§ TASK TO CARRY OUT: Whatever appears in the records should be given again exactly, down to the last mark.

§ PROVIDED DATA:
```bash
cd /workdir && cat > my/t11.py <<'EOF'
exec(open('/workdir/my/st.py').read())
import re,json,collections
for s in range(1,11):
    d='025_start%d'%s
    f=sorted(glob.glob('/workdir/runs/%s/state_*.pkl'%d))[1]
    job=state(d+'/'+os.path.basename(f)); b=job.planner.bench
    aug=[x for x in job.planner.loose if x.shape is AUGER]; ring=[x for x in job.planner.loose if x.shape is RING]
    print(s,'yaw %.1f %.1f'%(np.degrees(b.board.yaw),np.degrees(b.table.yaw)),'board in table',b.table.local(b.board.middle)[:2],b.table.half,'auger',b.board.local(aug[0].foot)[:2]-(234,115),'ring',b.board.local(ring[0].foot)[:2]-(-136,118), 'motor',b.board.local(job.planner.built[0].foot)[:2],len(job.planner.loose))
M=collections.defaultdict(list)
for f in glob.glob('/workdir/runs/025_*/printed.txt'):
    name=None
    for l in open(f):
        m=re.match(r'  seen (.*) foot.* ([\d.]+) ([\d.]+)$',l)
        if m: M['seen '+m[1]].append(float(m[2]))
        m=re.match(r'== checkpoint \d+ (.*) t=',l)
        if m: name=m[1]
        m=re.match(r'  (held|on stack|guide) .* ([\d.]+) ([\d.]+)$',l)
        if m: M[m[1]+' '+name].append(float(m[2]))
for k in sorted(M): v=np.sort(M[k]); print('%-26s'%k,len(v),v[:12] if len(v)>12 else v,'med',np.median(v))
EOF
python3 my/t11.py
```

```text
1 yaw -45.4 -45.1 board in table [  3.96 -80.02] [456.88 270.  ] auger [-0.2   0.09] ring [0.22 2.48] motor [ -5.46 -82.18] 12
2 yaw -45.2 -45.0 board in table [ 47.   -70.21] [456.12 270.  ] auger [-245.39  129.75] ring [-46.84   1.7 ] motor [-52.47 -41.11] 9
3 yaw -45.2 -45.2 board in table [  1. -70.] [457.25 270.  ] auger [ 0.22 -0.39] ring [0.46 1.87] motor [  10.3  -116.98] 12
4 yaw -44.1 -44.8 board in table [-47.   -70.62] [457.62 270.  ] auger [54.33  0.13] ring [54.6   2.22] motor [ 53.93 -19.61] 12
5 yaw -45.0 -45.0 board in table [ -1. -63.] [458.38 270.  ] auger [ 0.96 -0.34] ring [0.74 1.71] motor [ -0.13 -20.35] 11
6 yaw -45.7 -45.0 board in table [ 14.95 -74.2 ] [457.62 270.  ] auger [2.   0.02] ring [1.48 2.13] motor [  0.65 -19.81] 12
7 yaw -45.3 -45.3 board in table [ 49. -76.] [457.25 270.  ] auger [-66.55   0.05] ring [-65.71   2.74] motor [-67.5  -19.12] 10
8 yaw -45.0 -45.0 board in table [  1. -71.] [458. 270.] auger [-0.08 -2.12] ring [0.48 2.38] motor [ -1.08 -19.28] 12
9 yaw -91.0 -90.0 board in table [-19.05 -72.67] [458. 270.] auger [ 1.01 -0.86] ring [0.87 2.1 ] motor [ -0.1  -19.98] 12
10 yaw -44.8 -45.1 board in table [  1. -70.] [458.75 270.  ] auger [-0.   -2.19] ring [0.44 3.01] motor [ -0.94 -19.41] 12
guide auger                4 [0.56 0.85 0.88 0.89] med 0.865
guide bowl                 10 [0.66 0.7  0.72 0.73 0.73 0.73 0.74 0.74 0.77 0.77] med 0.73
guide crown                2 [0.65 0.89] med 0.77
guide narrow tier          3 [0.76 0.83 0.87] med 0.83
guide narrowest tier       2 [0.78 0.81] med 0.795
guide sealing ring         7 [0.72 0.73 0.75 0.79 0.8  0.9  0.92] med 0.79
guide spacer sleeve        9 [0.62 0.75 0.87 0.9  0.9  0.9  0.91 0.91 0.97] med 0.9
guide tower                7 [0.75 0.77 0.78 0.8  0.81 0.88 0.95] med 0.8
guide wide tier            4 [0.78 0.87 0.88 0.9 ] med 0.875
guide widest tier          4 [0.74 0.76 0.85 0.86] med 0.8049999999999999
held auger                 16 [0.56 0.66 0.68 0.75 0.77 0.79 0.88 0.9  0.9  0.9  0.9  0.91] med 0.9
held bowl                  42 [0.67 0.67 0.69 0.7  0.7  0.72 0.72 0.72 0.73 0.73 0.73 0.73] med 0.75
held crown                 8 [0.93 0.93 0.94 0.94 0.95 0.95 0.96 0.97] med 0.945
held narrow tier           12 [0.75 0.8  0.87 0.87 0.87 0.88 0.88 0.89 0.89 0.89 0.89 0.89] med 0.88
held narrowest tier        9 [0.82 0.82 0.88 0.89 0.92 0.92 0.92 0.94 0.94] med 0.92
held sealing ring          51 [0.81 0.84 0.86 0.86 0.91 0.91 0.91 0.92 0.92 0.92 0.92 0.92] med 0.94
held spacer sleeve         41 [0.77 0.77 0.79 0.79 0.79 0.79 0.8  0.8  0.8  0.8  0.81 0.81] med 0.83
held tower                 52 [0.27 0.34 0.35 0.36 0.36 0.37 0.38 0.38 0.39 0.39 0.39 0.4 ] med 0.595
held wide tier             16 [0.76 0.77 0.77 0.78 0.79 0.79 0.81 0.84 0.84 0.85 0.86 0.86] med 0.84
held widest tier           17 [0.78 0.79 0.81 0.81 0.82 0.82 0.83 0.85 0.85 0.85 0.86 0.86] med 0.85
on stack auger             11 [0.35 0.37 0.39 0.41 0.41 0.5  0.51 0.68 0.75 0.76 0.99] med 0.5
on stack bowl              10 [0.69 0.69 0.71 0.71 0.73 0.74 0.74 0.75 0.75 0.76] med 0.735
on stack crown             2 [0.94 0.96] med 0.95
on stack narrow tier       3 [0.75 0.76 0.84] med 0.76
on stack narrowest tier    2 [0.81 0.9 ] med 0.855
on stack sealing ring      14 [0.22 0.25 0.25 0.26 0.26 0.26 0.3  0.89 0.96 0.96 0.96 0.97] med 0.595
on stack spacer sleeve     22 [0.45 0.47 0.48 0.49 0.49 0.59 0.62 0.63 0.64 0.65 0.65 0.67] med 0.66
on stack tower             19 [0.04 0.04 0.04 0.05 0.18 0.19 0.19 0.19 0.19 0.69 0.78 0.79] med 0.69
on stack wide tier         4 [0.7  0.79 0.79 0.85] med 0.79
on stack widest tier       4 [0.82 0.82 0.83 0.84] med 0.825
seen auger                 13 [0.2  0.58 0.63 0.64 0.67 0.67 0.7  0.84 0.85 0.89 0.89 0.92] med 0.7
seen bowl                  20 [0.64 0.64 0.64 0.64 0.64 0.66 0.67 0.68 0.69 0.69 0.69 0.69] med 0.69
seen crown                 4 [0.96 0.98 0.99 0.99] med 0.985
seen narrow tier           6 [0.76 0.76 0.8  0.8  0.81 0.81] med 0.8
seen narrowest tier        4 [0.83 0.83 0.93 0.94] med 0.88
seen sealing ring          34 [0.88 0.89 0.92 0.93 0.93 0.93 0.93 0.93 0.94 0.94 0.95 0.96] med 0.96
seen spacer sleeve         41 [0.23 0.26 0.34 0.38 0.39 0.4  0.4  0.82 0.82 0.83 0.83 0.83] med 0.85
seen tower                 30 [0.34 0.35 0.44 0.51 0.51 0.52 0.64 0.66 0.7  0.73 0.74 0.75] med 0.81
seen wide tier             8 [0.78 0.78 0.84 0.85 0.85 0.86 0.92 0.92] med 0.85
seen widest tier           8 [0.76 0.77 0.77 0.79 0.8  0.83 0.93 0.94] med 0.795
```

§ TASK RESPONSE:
```bash
cd /workdir && cat > my/t11.py <<'EOF'
exec(open('/workdir/my/st.py').read())
import re,json,collections
for s in range(1,11):
    d='025_start%d'%s
    f=sorted(glob.glob('/workdir/runs/%s/state_*.pkl'%d))[1]
    job=state(d+'/'+os.path.basename(f)); b=job.planner.bench
    aug=[x for x in job.planner.loose if x.shape is AUGER]; ring=[x for x in job.planner.loose if x.shape is RING]
    print(s,'yaw %.1f %.1f'%(np.degrees(b.board.yaw),np.degrees(b.table.yaw)),'board in table',b.table.local(b.board.middle)[:2],b.table.half,'auger',b.board.local(aug[0].foot)[:2]-(234,115),'ring',b.board.local(ring[0].foot)[:2]-(-136,118), 'motor',b.board.local(job.planner.built[0].foot)[:2],len(job.planner.loose))
M=collections.defaultdict(list)
for f in glob.glob('/workdir/runs/025_*/printed.txt'):
    name=None
    for l in open(f):
        m=re.match(r'  seen (.*) foot.* ([\d.]+) ([\d.]+)$',l)
        if m: M['seen '+m[1]].append(float(m[2]))
        m=re.match(r'== checkpoint \d+ (.*) t=',l)
        if m: name=m[1]
        m=re.match(r'  (held|on stack|guide) .* ([\d.]+) ([\d.]+)$',l)
        if m: M[m[1]+' '+name].append(float(m[2]))
for k in sorted(M): v=np.sort(M[k]); print('%-26s'%k,len(v),v[:12] if len(v)>12 else v,'med',np.median(v))
EOF
python3 my/t11.py
```

```text
1 yaw -45.4 -45.1 board in table [  3.96 -80.02] [456.88 270.  ] auger [-0.2   0.09] ring [0.22 2.48] motor [ -5.46 -82.18] 12
2 yaw -45.2 -45.0 board in table [ 47.   -70.21] [456.12 270.  ] auger [-245.39  129.75] ring [-46.84   1.7 ] motor [-52.47 -41.11] 9
3 yaw -45.2 -45.2 board in table [  1. -70.] [457.25 270.  ] auger [ 0.22 -0.39] ring [0.46 1.87] motor [  10.3  -116.98] 12
4 yaw -44.1 -44.8 board in table [-47.   -70.62] [457.62 270.  ] auger [54.33  0.13] ring [54.6   2.22] motor [ 53.93 -19.61] 12
5 yaw -45.0 -45.0 board in table [ -1. -63.] [458.38 270.  ] auger [ 0.96 -0.34] ring [0.74 1.71] motor [ -0.13 -20.35] 11
6 yaw -45.7 -45.0 board in table [ 14.95 -74.2 ] [457.62 270.  ] auger [2.   0.02] ring [1.48 2.13] motor [  0.65 -19.81] 12
7 yaw -45.3 -45.3 board in table [ 49. -76.] [457.25 270.  ] auger [-66.55   0.05] ring [-65.71   2.74] motor [-67.5  -19.12] 10
8 yaw -45.0 -45.0 board in table [  1. -71.] [458. 270.] auger [-0.08 -2.12] ring [0.48 2.38] motor [ -1.08 -19.28] 12
9 yaw -91.0 -90.0 board in table [-19.05 -72.67] [458. 270.] auger [ 1.01 -0.86] ring [0.87 2.1 ] motor [ -0.1  -19.98] 12
10 yaw -44.8 -45.1 board in table [  1. -70.] [458.75 270.  ] auger [-0.   -2.19] ring [0.44 3.01] motor [ -0.94 -19.41] 12
guide auger                4 [0.56 0.85 0.88 0.89] med 0.865
guide bowl                 10 [0.66 0.7  0.72 0.73 0.73 0.73 0.74 0.74 0.77 0.77] med 0.73
guide crown                2 [0.65 0.89] med 0.77
guide narrow tier          3 [0.76 0.83 0.87] med 0.83
guide narrowest tier       2 [0.78 0.81] med 0.795
guide sealing ring         7 [0.72 0.73 0.75 0.79 0.8  0.9  0.92] med 0.79
guide spacer sleeve        9 [0.62 0.75 0.87 0.9  0.9  0.9  0.91 0.91 0.97] med 0.9
guide tower                7 [0.75 0.77 0.78 0.8  0.81 0.88 0.95] med 0.8
guide wide tier            4 [0.78 0.87 0.88 0.9 ] med 0.875
guide widest tier          4 [0.74 0.76 0.85 0.86] med 0.8049999999999999
held auger                 16 [0.56 0.66 0.68 0.75 0.77 0.79 0.88 0.9  0.9  0.9  0.9  0.91] med 0.9
held bowl                  42 [0.67 0.67 0.69 0.7  0.7  0.72 0.72 0.72 0.73 0.73 0.73 0.73] med 0.75
held crown                 8 [0.93 0.93 0.94 0.94 0.95 0.95 0.96 0.97] med 0.945
held narrow tier           12 [0.75 0.8  0.87 0.87 0.87 0.88 0.88 0.89 0.89 0.89 0.89 0.89] med 0.88
held narrowest tier        9 [0.82 0.82 0.88 0.89 0.92 0.92 0.92 0.94 0.94] med 0.92
held sealing ring          51 [0.81 0.84 0.86 0.86 0.91 0.91 0.91 0.92 0.92 0.92 0.92 0.92] med 0.94
held spacer sleeve         41 [0.77 0.77 0.79 0.79 0.79 0.79 0.8  0.8  0.8  0.8  0.81 0.81] med 0.83
held tower                 52 [0.27 0.34 0.35 0.36 0.36 0.37 0.38 0.38 0.39 0.39 0.39 0.4 ] med 0.595
held wide tier             16 [0.76 0.77 0.77 0.78 0.79 0.79 0.81 0.84 0.84 0.85 0.86 0.86] med 0.84
held widest tier           17 [0.78 0.79 0.81 0.81 0.82 0.82 0.83 0.85 0.85 0.85 0.86 0.86] med 0.85
on stack auger             11 [0.35 0.37 0.39 0.41 0.41 0.5  0.51 0.68 0.75 0.76 0.99] med 0.5
on stack bowl              10 [0.69 0.69 0.71 0.71 0.73 0.74 0.74 0.75 0.75 0.76] med 0.735
on stack crown             2 [0.94 0.96] med 0.95
on stack narrow tier       3 [0.75 0.76 0.84] med 0.76
on stack narrowest tier    2 [0.81 0.9 ] med 0.855
on stack sealing ring      14 [0.22 0.25 0.25 0.26 0.26 0.26 0.3  0.89 0.96 0.96 0.96 0.97] med 0.595
on stack spacer sleeve     22 [0.45 0.47 0.48 0.49 0.49 0.59 0.62 0.63 0.64 0.65 0.65 0.67] med 0.66
on stack tower             19 [0.04 0.04 0.04 0.05 0.18 0.19 0.19 0.19 0.19 0.69 0.78 0.79] med 0.69
on stack wide tier         4 [0.7  0.79 0.79 0.85] med 0.79
on stack widest tier       4 [0.82 0.82 0.83 0.84] med 0.825
seen auger                 13 [0.2  0.58 0.63 0.64 0.67 0.67 0.7  0.84 0.85 0.89 0.89 0.92] med 0.7
seen bowl                  20 [0.64 0.64 0.64 0.64 0.64 0.66 0.67 0.68 0.69 0.69 0.69 0.69] med 0.69
seen crown                 4 [0.96 0.98 0.99 0.99] med 0.985
seen narrow tier           6 [0.76 0.76 0.8  0.8  0.81 0.81] med 0.8
seen narrowest tier        4 [0.83 0.83 0.93 0.94] med 0.88
seen sealing ring          34 [0.88 0.89 0.92 0.93 0.93 0.93 0.93 0.93 0.94 0.94 0.95 0.96] med 0.96
seen spacer sleeve         41 [0.23 0.26 0.34 0.38 0.39 0.4  0.4  0.82 0.82 0.83 0.83 0.83] med 0.85
seen tower                 30 [0.34 0.35 0.44 0.51 0.51 0.52 0.64 0.66 0.7  0.73 0.74 0.75] med 0.81
seen wide tier             8 [0.78 0.78 0.84 0.85 0.85 0.86 0.92 0.92] med 0.85
seen widest tier           8 [0.76 0.77 0.77 0.79 0.8  0.83 0.93 0.94] med 0.795
```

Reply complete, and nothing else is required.